L'article était signé d'un prête-nom : une certaine Claire Bonnot. Une signature utilisée, d'après la journaliste, pour les articles vantant les produits du laboratoire. "C'est faux, répond la directrice de la rédaction, Anne Prigent. Claire Bonnot est un pseudonyme utilisé depuis des années pour les articles écrits ou modifiés par la direction de la rédaction, en aucun cas uniquement pour Servier."
"En commission, les responsables d'Impact Médecine nous ont assuré que cette  personne existait, qu'il s'agissait d'un article écrit de manière indépendante. En fait c'était faux, tout avait été relu et corrigé chez Servier", fustige Gérard Bapt, furieux de ce "chantage à la pub". "Les rédactions se mettent au service des labos parce qu'il faut vivre", constate l'élu, qui estime que la pratique touche la plupart des journaux spécialisés à destination des médecins.
"LES MÊMES PRESSIONS DANS TOUTE LA PRESSE"

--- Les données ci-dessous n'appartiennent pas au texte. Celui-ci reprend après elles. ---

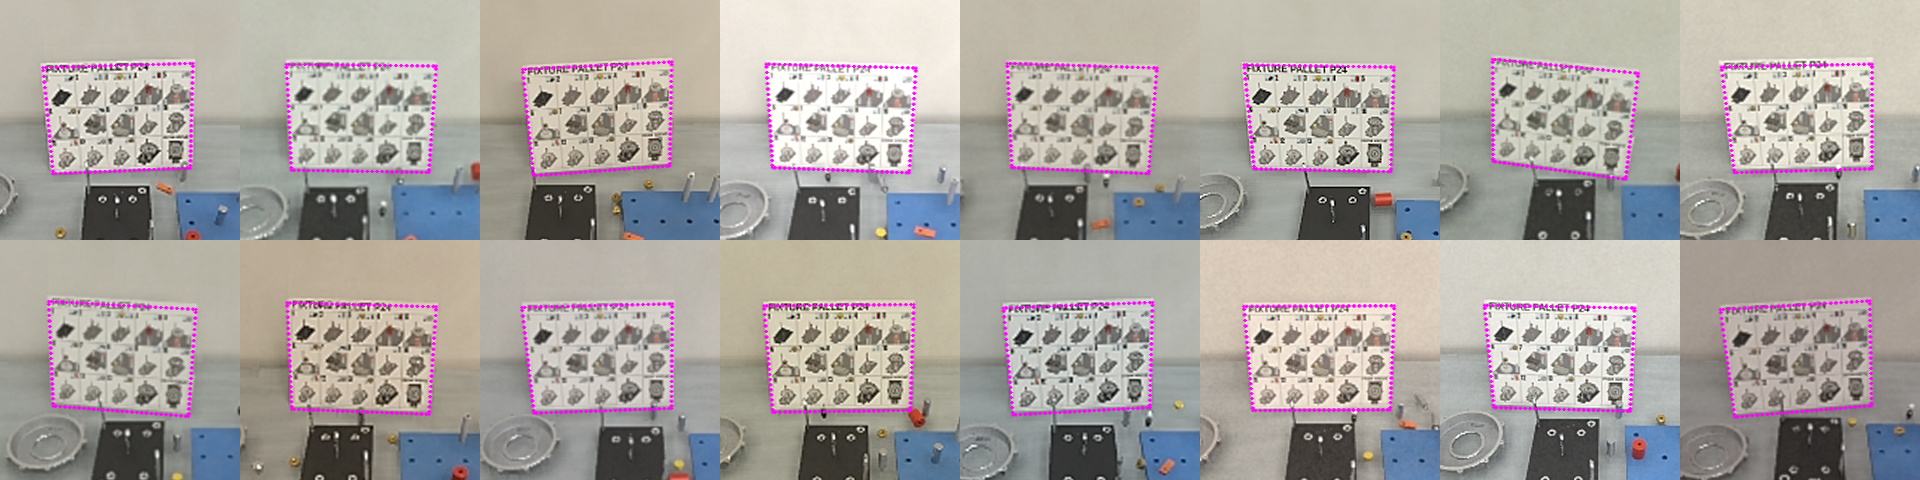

Si Virigine Bagouet a quitté la revue, elle ne se fait pas d'illusion : "Je pense que j'aurai du mal à retrouver un travail dans la presse médicale, sourit-elle. Je n'ai pas eu à pâtir de ce genre de pratique avec d'autres laboratoires, mais je sais que cela existe." Et d'ajouter : "Servier a un mode de communication un peu archaïque, les autres sont plus subtils dans leurs techniques de communication."
Et le problème de fond demeure : "La crise rend cette presse encore plus dépendante des annonceurs." Même un scandale comme celui du Mediator ne suffit pas à ébranler ce rapport de force. "Ce qui m'a décidé à témoigner, c'est de voir la presse médicale nier en bloc et jouer la vertu. C'est grave", estime la jeune femme.
Pour Anne Prigent, "les pressions dans la presse médicale sont les mêmes que dans toute la presse. Nous y répondons de la même manière. Les labos sont nos annonceurs principaux, c'est clair. Mais on fait notre travail avec éthique."
Gérard Bapt, lui, se montre pessimiste : "Il est difficile d'encadrer les pratiques de la presse médicale. On évoque la possibilité d'imposer des espaces de publication pour les agences officielles mais cela n'aura pas un impact énorme. Ce sont les instances de régulation de la publicité qui devraient agir." L'élu souhaite toutefois que ces expériences incitent les médecins à prendre du recul lors de la lecture de ces revues,"qui ne sont bien souvent que du matraquage pour certains produits".